[Web-SIG] Standardized template API
Michael Bayer
mike_mp at zzzcomputing.com
Thu Feb 2 19:48:24 CET 2006
is it possibly of value to just put some of these ideas into practice
first without shooting any of them down ? I find it very hard to
come up with broad-ranging specs, and then declare it as "thats the
way it will be", without having a decent community of folks trying
out the ideas and seeing how far they fly, having a spec be more of a
"living document" that can iteratively settle down to something known
to be solid, rather than a hypothetical notion that becomes a rule
without being put through real-world paces. Can those of us who
have worked less with "the high end" see some real examples of what
they need, and how they will be marginalized by a template adapter
API? Should those of us concerned about WSGI maybe try out a WSGI-
centric idea and see how that goes ? Even though I am skeptical of
it, I've hardly any concept of what it would even look like.
The way it seems, there is a whole bunch of people playing with
template languages and connecting them to view/controller frameworks,
who want interoperability, and something has grown out of that which
is definitely useful.

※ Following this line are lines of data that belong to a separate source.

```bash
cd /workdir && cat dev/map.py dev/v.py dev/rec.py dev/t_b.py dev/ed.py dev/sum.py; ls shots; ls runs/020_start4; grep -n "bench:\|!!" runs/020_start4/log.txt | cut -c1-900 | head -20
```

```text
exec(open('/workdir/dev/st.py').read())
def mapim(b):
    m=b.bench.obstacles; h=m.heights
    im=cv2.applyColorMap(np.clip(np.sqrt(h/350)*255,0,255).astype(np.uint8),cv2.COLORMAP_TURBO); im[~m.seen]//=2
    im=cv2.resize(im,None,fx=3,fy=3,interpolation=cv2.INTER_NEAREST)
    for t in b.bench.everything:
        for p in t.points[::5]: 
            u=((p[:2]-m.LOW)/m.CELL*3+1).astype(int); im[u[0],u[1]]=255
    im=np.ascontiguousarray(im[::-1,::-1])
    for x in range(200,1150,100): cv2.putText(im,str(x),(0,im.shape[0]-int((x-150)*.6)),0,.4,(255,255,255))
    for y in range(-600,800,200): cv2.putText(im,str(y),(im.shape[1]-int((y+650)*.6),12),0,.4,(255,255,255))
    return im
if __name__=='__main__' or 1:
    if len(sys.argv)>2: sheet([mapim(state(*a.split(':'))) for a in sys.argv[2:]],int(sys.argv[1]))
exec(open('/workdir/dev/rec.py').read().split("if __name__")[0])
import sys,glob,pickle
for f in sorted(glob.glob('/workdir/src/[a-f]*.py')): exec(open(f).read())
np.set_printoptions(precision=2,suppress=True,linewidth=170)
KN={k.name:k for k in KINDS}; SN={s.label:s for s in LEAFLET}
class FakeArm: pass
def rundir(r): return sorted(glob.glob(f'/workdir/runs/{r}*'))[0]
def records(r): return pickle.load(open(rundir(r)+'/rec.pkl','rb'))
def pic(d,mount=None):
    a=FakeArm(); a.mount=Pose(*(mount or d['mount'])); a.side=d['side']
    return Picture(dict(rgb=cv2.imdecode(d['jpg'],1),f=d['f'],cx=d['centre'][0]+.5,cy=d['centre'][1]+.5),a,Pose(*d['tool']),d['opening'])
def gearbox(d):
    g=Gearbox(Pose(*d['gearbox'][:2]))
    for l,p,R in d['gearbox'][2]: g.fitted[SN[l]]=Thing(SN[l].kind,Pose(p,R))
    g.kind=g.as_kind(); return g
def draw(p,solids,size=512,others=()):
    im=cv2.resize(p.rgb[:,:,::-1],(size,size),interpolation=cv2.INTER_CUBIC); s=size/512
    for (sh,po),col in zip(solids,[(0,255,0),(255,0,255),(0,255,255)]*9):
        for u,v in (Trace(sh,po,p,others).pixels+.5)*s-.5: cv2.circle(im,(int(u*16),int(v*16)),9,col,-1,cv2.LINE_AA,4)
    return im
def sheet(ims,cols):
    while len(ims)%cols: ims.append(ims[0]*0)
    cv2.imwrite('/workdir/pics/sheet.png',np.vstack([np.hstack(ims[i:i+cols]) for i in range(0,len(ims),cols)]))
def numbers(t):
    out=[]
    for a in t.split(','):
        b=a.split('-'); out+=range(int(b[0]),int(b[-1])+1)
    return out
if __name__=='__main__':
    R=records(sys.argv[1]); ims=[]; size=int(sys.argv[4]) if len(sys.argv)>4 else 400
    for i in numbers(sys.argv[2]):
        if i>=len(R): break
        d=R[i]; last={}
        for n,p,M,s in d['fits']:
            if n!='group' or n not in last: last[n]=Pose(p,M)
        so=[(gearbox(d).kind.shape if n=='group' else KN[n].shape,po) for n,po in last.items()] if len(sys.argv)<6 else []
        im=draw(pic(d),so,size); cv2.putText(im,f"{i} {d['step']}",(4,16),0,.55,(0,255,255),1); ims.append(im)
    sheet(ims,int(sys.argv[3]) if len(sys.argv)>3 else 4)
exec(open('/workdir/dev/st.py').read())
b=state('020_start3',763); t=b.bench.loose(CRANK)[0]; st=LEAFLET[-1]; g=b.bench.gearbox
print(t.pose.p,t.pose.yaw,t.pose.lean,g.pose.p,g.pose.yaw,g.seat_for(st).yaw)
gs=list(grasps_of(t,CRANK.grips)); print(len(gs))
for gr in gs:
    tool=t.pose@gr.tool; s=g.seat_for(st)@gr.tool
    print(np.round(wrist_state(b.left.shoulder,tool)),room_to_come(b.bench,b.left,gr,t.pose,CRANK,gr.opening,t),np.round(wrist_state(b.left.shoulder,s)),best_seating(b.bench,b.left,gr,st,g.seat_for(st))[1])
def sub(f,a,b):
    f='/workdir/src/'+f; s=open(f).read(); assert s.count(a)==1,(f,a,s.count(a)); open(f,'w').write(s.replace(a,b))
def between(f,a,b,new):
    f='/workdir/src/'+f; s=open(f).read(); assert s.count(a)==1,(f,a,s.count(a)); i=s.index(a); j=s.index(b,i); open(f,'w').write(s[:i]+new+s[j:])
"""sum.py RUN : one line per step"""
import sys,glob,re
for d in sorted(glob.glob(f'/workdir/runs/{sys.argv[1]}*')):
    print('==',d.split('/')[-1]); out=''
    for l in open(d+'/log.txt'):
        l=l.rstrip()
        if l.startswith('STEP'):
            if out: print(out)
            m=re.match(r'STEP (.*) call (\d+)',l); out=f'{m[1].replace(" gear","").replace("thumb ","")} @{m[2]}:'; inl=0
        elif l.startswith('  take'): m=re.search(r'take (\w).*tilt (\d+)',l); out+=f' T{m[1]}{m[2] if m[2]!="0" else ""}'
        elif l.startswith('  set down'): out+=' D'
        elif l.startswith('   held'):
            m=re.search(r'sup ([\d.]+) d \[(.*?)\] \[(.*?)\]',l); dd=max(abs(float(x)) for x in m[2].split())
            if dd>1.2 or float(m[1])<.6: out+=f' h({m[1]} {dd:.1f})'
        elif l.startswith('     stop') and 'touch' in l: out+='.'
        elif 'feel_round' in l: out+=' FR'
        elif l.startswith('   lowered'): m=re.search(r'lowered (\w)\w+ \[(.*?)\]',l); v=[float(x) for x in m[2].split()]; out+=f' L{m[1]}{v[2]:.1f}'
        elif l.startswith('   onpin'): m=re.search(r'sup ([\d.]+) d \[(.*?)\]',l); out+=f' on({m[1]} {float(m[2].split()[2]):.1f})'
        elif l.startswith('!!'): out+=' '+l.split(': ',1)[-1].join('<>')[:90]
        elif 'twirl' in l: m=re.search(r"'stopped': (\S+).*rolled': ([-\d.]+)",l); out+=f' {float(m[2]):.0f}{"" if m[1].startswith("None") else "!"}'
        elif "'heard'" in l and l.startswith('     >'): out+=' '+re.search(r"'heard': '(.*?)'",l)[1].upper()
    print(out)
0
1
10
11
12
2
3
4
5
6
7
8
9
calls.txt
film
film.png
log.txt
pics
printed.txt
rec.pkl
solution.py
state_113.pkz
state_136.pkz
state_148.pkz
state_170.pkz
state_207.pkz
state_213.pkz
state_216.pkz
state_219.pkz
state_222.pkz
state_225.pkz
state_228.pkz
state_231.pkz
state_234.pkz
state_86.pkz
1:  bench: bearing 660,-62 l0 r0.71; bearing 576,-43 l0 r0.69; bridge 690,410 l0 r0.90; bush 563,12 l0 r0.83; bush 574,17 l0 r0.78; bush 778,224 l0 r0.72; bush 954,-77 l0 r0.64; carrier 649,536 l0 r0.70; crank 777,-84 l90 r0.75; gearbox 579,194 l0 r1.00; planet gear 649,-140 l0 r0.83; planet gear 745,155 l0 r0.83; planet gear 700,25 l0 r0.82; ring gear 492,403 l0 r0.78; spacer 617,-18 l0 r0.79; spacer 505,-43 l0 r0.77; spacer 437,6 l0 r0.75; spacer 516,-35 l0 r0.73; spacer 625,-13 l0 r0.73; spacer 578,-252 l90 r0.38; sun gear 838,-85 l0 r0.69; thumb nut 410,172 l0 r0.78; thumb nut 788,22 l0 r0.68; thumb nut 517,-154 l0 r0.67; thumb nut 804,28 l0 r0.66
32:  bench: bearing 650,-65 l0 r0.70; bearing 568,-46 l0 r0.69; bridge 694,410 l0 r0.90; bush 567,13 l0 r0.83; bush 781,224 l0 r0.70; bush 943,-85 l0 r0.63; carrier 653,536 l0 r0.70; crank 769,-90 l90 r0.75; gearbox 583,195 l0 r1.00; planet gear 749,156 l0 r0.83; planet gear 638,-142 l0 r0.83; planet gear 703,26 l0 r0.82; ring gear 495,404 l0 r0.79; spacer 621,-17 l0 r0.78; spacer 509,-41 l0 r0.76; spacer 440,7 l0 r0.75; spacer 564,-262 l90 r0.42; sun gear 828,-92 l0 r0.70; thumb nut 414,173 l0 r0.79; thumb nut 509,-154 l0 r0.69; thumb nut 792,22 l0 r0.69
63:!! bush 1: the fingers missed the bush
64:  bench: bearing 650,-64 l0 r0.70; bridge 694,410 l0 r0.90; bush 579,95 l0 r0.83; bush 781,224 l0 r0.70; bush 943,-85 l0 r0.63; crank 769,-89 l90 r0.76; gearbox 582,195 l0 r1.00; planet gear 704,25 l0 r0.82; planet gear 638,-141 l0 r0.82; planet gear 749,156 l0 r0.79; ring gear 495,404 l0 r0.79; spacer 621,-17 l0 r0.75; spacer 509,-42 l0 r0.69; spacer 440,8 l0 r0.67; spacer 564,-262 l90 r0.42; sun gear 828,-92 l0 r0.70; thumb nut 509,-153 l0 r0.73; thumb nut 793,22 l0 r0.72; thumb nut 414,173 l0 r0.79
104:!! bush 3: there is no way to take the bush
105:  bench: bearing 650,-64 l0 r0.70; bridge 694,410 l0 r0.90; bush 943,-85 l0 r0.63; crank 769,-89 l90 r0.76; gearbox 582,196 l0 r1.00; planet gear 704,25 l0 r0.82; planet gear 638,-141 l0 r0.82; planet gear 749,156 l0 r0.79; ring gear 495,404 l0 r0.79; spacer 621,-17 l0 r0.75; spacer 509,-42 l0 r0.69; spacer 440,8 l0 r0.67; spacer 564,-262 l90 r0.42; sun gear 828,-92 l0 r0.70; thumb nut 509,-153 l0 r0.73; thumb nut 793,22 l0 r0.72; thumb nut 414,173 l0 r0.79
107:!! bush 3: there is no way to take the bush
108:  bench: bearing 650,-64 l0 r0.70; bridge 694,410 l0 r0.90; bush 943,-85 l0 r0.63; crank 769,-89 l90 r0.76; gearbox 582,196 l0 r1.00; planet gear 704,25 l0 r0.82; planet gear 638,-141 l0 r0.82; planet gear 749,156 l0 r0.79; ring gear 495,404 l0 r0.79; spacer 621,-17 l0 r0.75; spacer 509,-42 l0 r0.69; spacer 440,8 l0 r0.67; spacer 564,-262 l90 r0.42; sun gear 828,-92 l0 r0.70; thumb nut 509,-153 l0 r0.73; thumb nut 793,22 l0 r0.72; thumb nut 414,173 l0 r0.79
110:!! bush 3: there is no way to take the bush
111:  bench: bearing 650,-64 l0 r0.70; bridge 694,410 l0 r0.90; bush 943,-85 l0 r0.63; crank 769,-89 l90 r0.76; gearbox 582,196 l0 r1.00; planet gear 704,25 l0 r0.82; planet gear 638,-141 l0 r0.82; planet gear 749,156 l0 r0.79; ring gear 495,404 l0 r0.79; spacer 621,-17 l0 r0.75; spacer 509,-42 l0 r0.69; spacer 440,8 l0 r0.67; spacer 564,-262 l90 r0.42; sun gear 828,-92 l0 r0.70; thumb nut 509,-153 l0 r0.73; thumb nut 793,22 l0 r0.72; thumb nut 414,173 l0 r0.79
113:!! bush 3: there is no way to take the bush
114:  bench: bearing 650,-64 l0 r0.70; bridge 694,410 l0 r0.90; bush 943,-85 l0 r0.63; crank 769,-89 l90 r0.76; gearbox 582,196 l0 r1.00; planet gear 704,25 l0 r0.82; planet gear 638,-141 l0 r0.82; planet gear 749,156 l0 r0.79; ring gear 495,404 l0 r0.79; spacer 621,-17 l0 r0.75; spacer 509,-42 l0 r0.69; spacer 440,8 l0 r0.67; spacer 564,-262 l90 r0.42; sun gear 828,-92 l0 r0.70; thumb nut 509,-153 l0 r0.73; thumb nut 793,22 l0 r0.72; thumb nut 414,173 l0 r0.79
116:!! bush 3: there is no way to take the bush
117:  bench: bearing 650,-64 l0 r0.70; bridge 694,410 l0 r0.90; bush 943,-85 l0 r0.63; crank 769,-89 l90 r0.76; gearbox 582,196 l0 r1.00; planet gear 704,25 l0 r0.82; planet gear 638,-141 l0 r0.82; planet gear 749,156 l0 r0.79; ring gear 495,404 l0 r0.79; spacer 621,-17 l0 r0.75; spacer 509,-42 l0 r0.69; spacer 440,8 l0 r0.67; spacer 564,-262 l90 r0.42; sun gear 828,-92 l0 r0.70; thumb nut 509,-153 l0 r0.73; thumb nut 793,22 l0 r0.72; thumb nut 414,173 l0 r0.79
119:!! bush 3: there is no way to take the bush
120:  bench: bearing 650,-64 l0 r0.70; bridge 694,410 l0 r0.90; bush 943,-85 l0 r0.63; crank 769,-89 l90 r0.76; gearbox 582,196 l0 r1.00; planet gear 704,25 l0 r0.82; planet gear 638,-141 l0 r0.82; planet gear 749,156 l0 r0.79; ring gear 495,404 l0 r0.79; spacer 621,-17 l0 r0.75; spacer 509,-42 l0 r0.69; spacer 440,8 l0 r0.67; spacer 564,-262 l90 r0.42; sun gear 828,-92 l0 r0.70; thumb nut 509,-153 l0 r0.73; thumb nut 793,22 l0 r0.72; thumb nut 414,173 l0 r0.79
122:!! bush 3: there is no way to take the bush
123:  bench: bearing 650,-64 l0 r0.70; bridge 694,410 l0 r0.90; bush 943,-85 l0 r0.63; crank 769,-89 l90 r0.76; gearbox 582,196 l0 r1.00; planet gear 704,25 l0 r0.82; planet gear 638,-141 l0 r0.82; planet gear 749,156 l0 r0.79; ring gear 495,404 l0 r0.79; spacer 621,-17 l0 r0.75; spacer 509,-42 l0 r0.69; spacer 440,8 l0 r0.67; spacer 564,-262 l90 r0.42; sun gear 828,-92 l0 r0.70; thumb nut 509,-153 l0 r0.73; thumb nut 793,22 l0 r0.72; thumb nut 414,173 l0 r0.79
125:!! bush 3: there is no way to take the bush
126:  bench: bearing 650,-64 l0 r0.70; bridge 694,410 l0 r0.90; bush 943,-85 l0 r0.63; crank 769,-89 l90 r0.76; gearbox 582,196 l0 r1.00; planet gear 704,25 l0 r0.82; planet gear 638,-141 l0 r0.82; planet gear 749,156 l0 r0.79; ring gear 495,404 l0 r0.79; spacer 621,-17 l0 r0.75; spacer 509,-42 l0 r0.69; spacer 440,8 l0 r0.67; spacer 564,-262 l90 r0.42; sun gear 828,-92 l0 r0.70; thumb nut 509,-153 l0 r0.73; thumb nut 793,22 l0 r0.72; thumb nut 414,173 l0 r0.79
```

Then there is a whole host of other issues
being laid out which to me at least, arent so tangible, that such a
spec is too limiting and shuts out a lot of important use cases...can
we get tangible examples down of this ? can we get a clearer view,
for those of us who cant necessarily work the entire problem space
out in the hypothetical, of some real-world examples ? Discussions
like these, which go on and on without too many tangibles, I think
can suffer due to an excessive amount of abstraction which shuts out
a lot of potentially valuable participants...there needs to be more
code and less hand-waving.
On Feb 1, 2006, at 6:52 PM, Phillip J. Eby wrote:
> At 05:42 PM 2/1/2006 -0500, Clark C. Evans wrote:
>> | The "template" doesn't get to control the status or headers if
>> all it
>> | can do is return is a string.
>>
>> WSGI the hammer! Must we necessarly have a nail here?
>
> Who's "we"? Strings don't meet *my* use cases, or those of other
> template
> system and application developers who are not necessarily here to
> defend
> themselves against the promulgation of a standard that will exclude or
> marginalize them, or who have been here but haven't figured out yet
> how the
> exclusion will affect them, or what opportunities will be lost by
> going
> down this road. (Or who have already given up and left, as it
> appears Jim
> may have done, though it's also likely he's just busy at the moment.)
>
> Anyway, for the "we" that I'm a member of, yes, there is definitely
> a nail.
>
>
>> I think what's missing in this discussion is that templates are often
>> used to build but a small part of an result; a left toolbar, a menu,
>> perhaps even a row in a table -- but no more.
>
> Actually, I've explicitly covered this in my most recent messages,
> even
> giving an example of a templating system that already supports dual
> usage
> of "page" and "fragment" modes, where the page mode is more like
> WSGI and
> the fragment mode is more like strings for the *same* template, so
> it can
> be used as a page *or* in embedded form.
>
>
>> I think that the
>> requirements and design constraints involved make them so
>> different from
>> full-fledged WSGI applications/filters that even thinking about
>> them in
>> WSGI terms isn't helpful.
>
> Neither is it harmful. I'm not proposing that subtemplates be
> required to
> use WSGI, simply because most templating systems don't offer much
> heterogeneity in what their subtemplates can consist of, especially
> for
> layouts ("macros" in ZPT terms, or "template inheritance" in many
> other
> systems' terms).
>
> But, going the opposite way, to string-centrism, *will* be
> harmful. Even
> the example of PHP or ASP should be sufficient to show that some
> templates
> *need* to have the option of controlling their response. A
> standard that
> ignored this would clearly be broken.
>
> I'm beginning to think that I'm going to have to come up with a better
> metaphor to explain what I'm seeing here. Focusing on plugging string
> templates and aggregation is like trying to design a standard for
> USB-based
> power when we don't have *wall current yet*. Sure, it's nice for
> powering
> all your little mice and keyboards and such, but you're never going
> to be
> able to plug a dishwasher into it. You can always transform *down*
> from
> wall current to run a peripheral, or to power a USB hub, but if all
> you
> have is USB power, everybody who needs household appliances is out
> of luck.
>
> Ergo, it makes more sense to standardize wall current (WSGI embedding)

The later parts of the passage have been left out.